Gafas

domingo, 31 de enero de 2010



De pequeño quería tener gafas. Una ambición absurda para un niño, sobre todo porque llevar gafas no te daba demasiado prestigio. Los niños son bastantes crueles con las taras ajenas. Ignoro el por qué, pero deseaba tener gafas.
La oportunidad se presento a mis ocho años, al hacer una revisión médica en el colegio. Cuando me tocó el turno para cantar las letras de distinto tamaño y ver como andaba de vista, metí algunos errores, es posible que demasiados, porque el médico me hizo repetir bastantes veces. Miopía, astigmatismo, hipermetropía... Cada vez que me cambiaba un cristal en aquellas gafas ortopédicas, decía tres bien y dos mal, o dos bien y una mal, o mal todo. El médico se rascaba la cabeza y me miraba desde arriba mientras yo seguía mirando las letras como esforzándome para identificarlas. Al final me diagnosticó miopía y el ojo izquierdo vago. No entendí que sólo viera que el ojo era vago ¿Y el resto? Mi profesora no se cansaba de repetirme: “No eres tonto, simplemente vago”
Cuando mis padres vieron el resultado de la revisión, decidieron llevarme a una óptica para una segunda opinión. Era raro que no hubiera ningún caso en la familia de miopía y yo les hubiese salido casi ciego.
Repetí la operación de los errores, volviendo a sufrir el óptico para identificar mi dolencia. Al final, creo recordar, que fue astigmatismo. Mis padres no entendían nada, me hicieron cinco pruebas en cinco ópticas distintas, con cinco resultados distintos.

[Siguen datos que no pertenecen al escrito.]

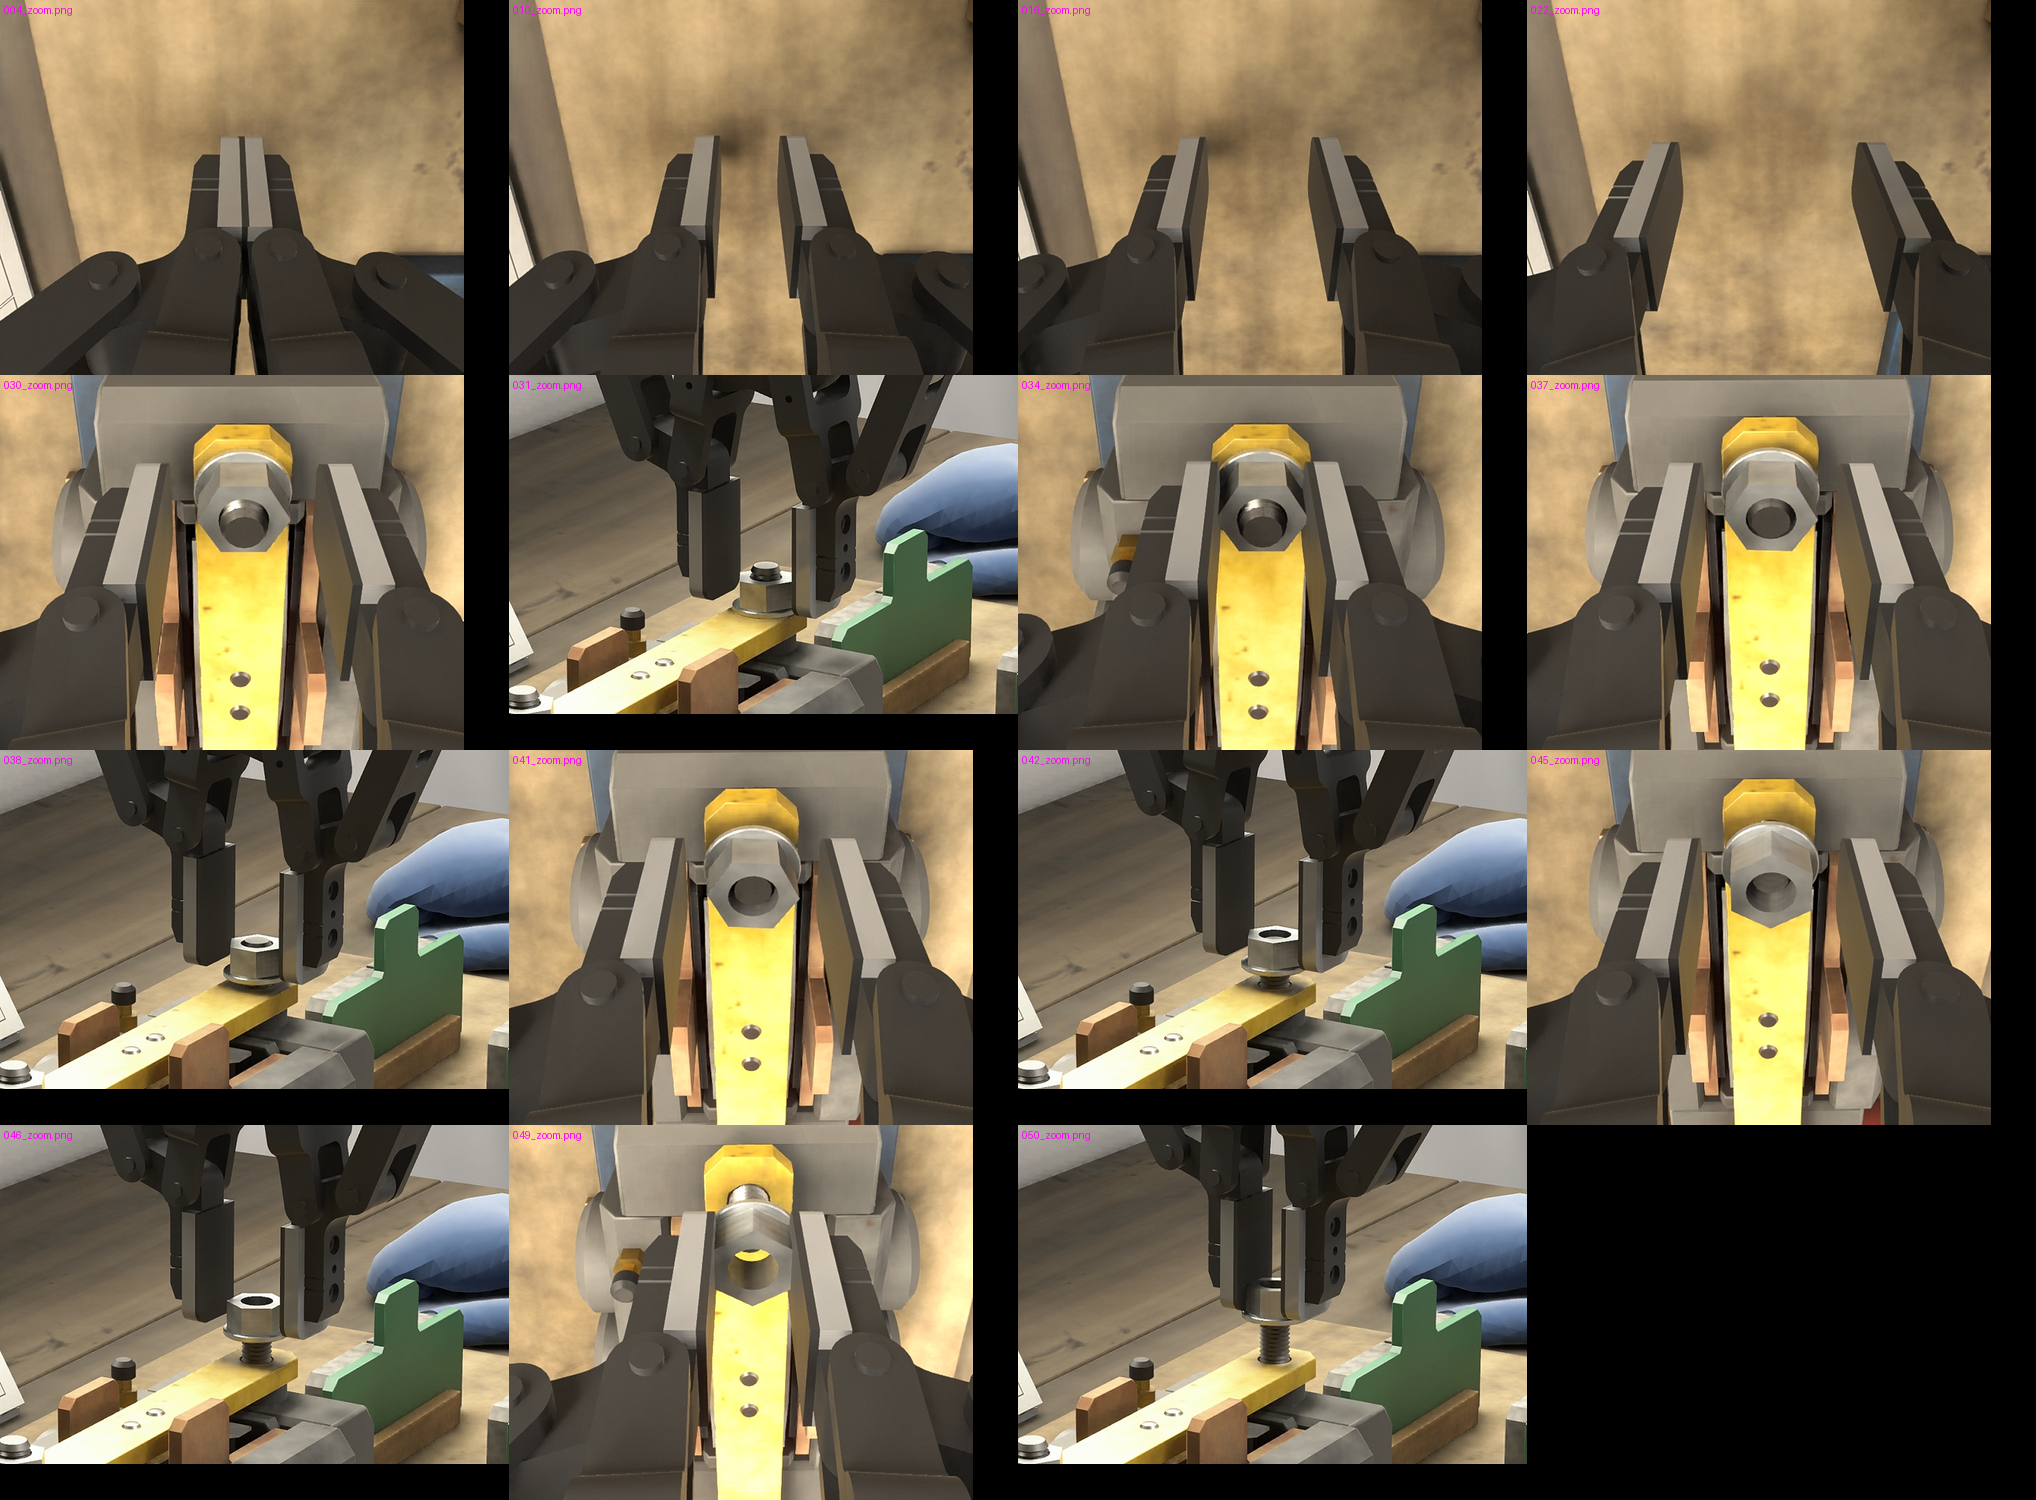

Entonces mi abuela propuso una idea definitiva. Ella trabajaba de costurera para el ejercito del aire en el cuartel de cuatro vientos. Allí tenían a uno de los mejores oftalmólogos militares y comentó a mis padres de llevarme a que me viera. Él determinaría cual era mi problema.
Estaba a punto de conseguir mi objetivo, pero aquella vez me enfrentaba al ejercito. Pensé que la técnica de equivocarme con las letras no iba a ser suficiente y se me ocurrió añadir una especie de tic en el ojo derecho. El día que me llevaron a la revisión estaba bastante nervioso, todo aquel ambiente tan marcial daba miedo. “Entren en la consulta, enseguida estará el capitán con ustedes”, dijo el soldado que estaba en la puerta tras una mesa. Me tranquilizó reconocer el panel de grafismos frente al sillón con gafas ortopédicas, me intranquilicé al entrar el oftalmólogo todo de caqui y gorra con estrellas. Me sentaron mientras el capitán se cambiaba la chaqueta militar por una bata blanca , pidió a mi abuela que esperara fuera y se acercó para examinarme. Entonces es cuando le sorprendí con mi tic ensayado......el oculista militar se quedó mirándome extrañado, volvió a acercarse para intentar verme los ojos y repetí el tic, se incorporó, se cruzó de brazos ante mi y esperó. Levanté la vista y nos quedamos un rato mirándonos, volví a repetir el tic. Bruscamente salió de la habitación y pensé que las gafas eran mías........¿?
Nadie entendió por qué quería las gafas, yo tampoco recuerdo con claridad el motivo. Pero puede que pensara que me quedaban bien. Siempre he sido un presumido ,aunque sin gusto.